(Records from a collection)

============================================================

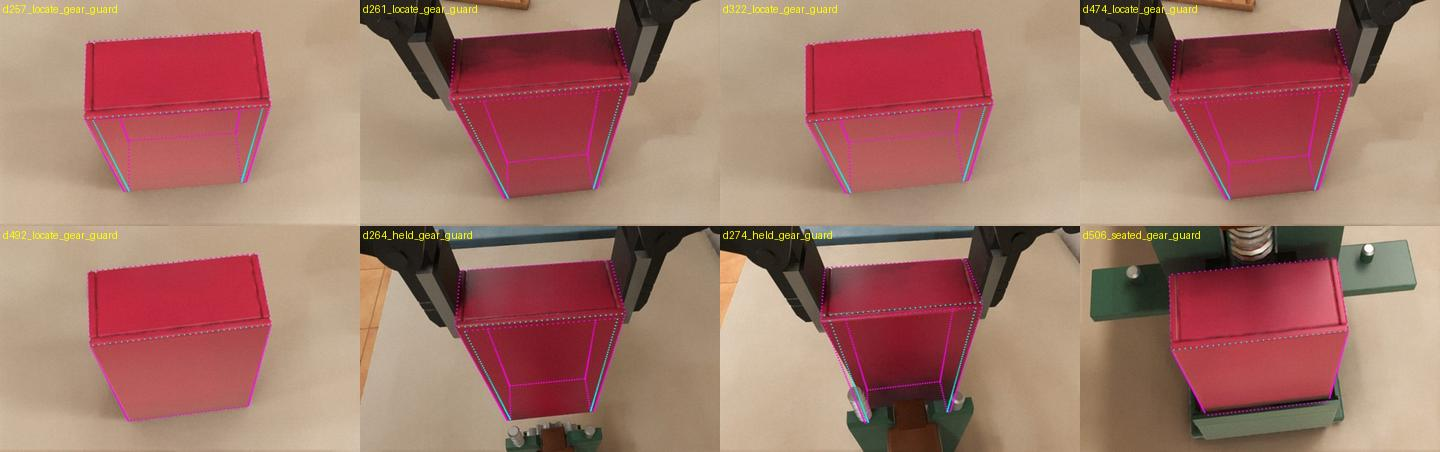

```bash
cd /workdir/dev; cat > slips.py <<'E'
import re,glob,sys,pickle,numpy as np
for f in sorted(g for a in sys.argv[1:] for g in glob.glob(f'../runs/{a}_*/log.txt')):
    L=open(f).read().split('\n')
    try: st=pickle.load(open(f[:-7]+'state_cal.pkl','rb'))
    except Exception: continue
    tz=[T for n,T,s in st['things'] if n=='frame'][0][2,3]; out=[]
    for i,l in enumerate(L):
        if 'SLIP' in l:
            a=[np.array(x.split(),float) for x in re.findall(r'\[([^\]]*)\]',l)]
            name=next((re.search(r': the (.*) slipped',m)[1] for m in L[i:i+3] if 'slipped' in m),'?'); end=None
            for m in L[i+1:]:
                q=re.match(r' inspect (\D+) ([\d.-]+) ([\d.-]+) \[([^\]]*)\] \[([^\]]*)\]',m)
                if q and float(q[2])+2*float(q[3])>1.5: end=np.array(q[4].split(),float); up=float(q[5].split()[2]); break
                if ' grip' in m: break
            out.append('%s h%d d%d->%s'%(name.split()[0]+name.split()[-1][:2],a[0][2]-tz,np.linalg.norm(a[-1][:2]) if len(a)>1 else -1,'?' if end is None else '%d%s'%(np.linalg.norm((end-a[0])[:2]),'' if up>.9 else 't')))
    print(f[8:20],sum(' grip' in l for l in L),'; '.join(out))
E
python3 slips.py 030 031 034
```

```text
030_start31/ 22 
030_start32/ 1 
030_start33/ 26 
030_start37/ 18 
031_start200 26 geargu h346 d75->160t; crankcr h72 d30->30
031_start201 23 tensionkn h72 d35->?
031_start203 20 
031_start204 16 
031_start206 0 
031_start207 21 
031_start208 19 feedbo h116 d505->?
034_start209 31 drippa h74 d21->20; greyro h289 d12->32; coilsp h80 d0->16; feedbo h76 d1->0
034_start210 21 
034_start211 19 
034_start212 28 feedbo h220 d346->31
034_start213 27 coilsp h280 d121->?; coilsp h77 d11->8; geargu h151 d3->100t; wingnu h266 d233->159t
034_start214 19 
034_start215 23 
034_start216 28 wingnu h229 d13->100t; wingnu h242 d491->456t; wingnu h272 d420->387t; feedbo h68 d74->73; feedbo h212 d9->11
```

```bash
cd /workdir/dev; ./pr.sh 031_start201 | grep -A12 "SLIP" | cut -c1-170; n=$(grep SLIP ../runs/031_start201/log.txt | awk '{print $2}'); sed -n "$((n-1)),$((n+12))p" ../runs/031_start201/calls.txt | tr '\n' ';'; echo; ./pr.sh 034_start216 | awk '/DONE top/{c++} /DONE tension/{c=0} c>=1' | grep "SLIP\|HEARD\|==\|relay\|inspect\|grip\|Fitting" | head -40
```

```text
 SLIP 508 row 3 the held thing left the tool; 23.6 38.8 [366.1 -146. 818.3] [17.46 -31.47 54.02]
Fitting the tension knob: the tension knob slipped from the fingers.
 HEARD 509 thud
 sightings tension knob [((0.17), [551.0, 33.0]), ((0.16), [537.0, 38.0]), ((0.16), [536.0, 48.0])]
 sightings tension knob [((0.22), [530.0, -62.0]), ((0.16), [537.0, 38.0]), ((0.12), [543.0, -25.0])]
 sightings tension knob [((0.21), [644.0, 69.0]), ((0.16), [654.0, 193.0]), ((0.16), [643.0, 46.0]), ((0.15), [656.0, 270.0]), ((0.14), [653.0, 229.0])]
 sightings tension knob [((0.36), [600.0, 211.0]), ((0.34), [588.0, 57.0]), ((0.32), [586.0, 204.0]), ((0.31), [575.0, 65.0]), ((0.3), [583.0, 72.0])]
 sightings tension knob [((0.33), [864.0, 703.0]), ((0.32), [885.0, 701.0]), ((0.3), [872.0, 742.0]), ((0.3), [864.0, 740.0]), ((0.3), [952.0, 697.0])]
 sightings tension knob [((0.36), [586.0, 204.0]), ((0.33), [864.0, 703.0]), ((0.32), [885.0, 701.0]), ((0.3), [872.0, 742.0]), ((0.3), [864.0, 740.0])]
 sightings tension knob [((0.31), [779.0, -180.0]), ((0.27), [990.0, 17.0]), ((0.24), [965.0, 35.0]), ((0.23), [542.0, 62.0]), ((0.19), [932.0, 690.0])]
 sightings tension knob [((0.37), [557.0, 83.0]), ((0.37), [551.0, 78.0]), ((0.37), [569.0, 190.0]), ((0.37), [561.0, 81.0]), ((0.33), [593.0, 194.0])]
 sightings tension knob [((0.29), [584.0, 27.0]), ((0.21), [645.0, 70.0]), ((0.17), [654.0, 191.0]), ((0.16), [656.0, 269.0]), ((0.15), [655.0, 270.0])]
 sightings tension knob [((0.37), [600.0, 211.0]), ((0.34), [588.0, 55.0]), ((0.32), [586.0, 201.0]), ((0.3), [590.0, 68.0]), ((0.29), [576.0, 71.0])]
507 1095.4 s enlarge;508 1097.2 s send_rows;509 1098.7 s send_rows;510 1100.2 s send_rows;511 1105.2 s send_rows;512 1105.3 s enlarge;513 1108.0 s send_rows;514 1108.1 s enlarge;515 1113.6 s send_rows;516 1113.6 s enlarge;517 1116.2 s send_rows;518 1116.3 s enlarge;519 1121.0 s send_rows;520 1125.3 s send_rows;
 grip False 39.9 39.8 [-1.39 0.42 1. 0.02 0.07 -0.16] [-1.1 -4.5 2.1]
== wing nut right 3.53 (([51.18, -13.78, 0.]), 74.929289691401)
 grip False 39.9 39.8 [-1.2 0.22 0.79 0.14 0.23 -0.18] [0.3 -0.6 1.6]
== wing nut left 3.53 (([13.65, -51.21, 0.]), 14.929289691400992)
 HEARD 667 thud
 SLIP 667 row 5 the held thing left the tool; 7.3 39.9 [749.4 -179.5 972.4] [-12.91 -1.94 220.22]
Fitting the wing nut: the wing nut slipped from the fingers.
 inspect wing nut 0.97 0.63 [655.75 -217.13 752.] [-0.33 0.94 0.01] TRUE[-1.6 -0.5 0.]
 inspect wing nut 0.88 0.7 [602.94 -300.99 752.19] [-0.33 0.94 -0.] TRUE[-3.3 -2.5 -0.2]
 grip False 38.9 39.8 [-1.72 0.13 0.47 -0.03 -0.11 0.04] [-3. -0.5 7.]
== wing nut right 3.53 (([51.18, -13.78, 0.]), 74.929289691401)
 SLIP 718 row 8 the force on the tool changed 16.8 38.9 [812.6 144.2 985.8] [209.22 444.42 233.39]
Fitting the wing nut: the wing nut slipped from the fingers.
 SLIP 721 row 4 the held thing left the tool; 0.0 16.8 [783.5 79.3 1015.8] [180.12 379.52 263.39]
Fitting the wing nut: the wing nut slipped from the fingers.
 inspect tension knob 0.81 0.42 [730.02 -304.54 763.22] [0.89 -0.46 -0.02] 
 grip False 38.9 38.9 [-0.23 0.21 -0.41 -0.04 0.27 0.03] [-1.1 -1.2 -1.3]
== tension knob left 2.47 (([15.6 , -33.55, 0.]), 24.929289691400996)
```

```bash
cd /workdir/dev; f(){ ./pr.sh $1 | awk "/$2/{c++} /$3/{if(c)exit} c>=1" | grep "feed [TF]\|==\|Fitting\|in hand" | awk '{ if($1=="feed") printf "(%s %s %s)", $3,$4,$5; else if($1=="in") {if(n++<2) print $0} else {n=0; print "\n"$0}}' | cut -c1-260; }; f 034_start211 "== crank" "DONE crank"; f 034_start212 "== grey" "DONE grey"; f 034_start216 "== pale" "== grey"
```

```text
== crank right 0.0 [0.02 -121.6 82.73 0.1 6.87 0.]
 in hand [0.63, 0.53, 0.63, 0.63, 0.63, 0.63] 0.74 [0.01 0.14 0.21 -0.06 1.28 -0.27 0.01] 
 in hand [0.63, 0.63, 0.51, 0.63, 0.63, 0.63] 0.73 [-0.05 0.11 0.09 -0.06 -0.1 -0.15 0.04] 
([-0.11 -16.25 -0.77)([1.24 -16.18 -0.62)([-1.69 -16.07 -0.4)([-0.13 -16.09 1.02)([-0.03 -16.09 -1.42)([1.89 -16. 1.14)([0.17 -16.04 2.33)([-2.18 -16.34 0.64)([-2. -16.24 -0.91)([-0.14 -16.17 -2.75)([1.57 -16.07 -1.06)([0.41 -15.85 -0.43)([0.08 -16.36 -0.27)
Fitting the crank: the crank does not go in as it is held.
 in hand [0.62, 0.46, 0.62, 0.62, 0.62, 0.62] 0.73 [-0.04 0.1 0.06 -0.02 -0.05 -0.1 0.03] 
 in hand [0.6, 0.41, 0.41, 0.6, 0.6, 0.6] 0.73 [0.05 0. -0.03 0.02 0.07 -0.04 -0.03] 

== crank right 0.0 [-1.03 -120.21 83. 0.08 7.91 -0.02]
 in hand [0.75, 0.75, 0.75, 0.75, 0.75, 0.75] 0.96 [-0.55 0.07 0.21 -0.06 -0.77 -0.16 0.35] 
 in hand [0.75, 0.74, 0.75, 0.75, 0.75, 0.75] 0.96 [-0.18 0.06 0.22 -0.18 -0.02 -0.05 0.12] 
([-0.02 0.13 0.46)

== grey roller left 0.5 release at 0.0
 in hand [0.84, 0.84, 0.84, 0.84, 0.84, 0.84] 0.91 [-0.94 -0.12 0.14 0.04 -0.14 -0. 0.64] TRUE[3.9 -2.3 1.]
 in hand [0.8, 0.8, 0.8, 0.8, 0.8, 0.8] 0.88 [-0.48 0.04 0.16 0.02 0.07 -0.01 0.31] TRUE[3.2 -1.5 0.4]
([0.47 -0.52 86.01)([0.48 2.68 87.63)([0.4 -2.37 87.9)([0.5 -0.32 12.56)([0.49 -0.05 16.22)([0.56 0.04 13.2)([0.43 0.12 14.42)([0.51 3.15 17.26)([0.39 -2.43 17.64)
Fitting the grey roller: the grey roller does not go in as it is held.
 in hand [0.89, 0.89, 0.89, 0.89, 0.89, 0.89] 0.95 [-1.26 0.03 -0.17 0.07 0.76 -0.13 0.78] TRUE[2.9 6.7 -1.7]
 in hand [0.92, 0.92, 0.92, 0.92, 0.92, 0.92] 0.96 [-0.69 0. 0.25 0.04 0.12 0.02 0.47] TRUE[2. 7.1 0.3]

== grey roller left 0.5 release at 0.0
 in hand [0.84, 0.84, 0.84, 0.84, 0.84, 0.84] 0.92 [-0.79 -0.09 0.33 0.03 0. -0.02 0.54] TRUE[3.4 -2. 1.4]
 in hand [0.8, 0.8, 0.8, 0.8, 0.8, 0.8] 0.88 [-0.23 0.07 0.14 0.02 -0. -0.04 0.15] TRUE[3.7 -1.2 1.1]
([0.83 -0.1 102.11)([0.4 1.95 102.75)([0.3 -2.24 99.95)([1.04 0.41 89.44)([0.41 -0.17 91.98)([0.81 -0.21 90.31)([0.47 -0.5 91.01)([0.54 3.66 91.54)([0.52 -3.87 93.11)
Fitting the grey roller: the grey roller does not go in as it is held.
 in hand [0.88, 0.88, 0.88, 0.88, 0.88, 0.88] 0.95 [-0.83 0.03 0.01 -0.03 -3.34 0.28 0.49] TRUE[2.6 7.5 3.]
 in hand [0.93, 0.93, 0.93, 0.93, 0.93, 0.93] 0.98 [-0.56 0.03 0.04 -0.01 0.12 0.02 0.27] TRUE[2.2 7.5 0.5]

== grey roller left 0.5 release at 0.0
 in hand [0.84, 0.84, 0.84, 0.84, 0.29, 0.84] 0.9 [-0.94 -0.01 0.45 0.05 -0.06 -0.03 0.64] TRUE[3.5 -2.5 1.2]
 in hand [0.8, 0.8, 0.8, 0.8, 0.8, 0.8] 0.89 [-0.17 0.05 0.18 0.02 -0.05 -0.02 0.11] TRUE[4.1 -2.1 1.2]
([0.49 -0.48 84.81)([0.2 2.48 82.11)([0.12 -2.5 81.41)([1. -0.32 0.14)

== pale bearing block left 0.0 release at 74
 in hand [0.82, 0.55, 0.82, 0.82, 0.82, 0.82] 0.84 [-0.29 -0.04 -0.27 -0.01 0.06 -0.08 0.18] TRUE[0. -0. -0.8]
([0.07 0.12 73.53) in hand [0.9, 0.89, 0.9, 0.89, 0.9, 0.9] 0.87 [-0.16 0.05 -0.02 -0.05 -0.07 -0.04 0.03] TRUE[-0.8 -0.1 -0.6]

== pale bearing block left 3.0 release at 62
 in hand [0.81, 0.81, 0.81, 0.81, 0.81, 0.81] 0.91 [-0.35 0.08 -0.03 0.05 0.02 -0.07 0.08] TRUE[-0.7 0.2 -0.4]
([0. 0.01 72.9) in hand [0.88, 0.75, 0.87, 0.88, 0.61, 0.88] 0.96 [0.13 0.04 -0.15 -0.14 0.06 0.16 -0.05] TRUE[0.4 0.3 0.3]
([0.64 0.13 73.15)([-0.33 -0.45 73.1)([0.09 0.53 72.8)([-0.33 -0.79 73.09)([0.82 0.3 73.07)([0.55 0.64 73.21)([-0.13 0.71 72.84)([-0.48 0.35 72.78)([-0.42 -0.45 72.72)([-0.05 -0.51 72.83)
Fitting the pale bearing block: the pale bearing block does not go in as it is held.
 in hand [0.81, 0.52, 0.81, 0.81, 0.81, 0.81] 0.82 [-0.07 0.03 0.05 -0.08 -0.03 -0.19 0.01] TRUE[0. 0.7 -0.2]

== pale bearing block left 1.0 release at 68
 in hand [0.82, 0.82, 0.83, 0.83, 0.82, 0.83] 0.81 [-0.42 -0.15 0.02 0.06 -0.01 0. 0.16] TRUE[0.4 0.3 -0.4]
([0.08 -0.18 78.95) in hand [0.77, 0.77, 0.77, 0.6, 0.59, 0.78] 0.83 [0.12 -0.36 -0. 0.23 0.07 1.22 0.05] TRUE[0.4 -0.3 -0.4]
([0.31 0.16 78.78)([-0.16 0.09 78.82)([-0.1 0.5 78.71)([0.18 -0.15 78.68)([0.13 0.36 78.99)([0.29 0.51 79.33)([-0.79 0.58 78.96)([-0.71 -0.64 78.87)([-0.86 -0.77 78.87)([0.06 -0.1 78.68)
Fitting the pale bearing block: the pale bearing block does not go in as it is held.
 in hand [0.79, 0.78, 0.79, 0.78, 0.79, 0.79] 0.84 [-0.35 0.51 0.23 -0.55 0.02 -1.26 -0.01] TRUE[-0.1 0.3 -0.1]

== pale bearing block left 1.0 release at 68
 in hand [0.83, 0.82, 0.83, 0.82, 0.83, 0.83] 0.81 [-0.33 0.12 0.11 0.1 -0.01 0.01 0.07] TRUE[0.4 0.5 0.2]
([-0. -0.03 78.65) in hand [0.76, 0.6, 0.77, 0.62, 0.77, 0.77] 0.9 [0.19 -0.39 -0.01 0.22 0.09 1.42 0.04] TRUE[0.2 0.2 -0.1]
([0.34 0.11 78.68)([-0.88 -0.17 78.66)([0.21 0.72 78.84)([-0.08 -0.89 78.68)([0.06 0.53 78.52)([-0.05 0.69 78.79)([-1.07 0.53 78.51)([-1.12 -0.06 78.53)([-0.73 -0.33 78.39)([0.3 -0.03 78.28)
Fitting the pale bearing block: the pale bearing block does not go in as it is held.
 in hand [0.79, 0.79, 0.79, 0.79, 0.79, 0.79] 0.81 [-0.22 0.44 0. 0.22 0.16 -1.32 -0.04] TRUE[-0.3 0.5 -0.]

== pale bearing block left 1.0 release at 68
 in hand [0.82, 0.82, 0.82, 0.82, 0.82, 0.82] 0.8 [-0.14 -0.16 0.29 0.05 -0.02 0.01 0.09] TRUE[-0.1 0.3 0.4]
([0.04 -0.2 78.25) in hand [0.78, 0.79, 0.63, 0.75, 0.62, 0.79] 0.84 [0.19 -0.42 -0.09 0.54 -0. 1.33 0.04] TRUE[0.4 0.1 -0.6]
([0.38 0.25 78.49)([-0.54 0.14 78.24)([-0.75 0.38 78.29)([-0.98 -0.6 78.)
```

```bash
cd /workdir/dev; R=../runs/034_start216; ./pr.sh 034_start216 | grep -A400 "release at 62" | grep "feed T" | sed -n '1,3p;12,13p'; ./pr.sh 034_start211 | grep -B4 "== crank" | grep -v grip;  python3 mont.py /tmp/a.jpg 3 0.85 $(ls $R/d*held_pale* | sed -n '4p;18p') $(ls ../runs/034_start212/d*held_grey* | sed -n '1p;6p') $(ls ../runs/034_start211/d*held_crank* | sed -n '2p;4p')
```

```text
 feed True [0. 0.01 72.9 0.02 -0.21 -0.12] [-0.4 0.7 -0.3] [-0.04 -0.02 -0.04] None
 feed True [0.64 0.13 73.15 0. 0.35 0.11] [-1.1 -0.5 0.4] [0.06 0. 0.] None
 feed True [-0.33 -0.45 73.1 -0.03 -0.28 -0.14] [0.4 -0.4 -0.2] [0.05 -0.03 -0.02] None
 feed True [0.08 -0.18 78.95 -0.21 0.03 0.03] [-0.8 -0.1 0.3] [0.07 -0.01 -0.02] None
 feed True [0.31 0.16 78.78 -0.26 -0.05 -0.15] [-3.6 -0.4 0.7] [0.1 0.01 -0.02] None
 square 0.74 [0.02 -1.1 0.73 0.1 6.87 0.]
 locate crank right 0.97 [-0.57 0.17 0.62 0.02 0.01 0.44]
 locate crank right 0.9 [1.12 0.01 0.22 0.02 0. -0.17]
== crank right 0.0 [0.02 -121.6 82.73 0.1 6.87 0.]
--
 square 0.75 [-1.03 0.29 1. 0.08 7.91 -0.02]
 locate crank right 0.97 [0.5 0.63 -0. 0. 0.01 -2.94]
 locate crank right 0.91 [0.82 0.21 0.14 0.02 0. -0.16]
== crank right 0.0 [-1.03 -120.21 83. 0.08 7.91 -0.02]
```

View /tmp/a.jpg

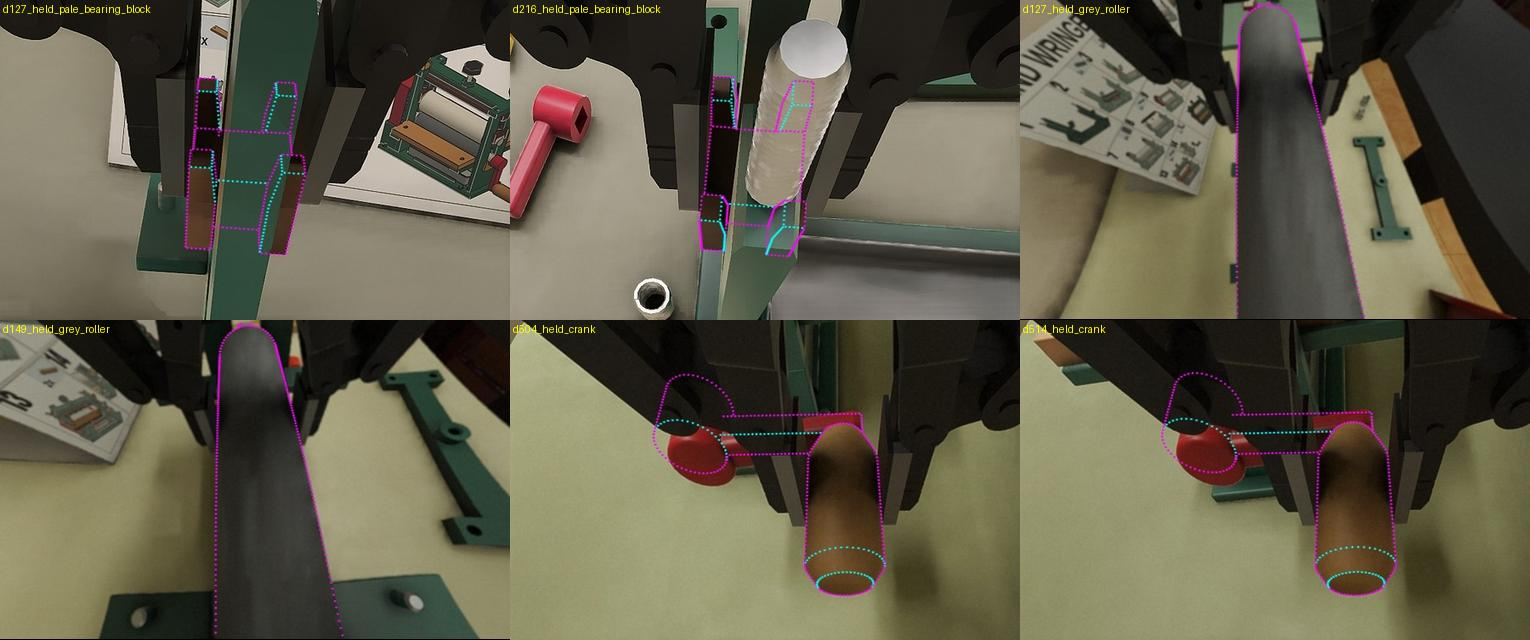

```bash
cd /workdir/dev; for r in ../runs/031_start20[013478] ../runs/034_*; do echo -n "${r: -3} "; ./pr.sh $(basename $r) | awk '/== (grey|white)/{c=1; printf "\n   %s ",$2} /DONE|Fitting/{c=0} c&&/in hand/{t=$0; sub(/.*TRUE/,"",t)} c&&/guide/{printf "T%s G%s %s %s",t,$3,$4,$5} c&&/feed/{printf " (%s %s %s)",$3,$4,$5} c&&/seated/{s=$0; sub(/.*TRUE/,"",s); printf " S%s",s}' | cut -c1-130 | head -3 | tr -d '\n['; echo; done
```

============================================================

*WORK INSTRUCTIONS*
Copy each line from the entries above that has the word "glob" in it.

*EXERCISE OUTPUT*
import re,glob,sys,pickle,numpy as np
for f in sorted(g for a in sys.argv[1:] for g in glob.glob(f'../runs/{a}_*/log.txt')):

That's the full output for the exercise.